Because the results from our PCA suggested that vision in glaucoma may be multidimensional, we used an unbiased approach to determine how well different combinations of multiple vision measures predicted GQL-15 scores. To do so, we generated and compared all possible models with combinations of one, two, and three vision tests. Models using precisely one of the seven vision measures produced a maximum adjusted-
R2 value of 0.263 (using CS as the vision measure), the next highest adjusted-
R2 was 0.225 (using IVF as the vision measure), and the third highest was 0.221 (using VA as the vision measure;
Fig. 2). Using two vision tests, the model incorporating CS and noisy letters read had the highest adjusted-
R2 of 0.296. The next highest adjusted-
R2 value was 0.274 (obtained with CS and VA as predictors), and the third highest adjusted-
R2 was 0.267 (obtained with IVF and CS as predictors).

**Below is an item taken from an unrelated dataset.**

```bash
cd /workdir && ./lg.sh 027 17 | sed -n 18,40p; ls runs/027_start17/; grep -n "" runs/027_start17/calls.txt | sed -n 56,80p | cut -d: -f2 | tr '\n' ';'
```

When using three vision tests, the model incorporating CS, noisy letters read, and stereoacuity had the highest adjusted-
R2 of 0.301. The next best models contained IVF, CS, and noisy letters read (adjusted-
R2 = 0.294) and CS, VA, and noisy letters read (adjusted-
R2 = 0.293), respectively. Incorporating more than three visual predictors decreased the maximum adjusted-
R2 scores, to 0.299 in the four-visual measure models, and 0.287 in the seven-visual measure model (data not shown).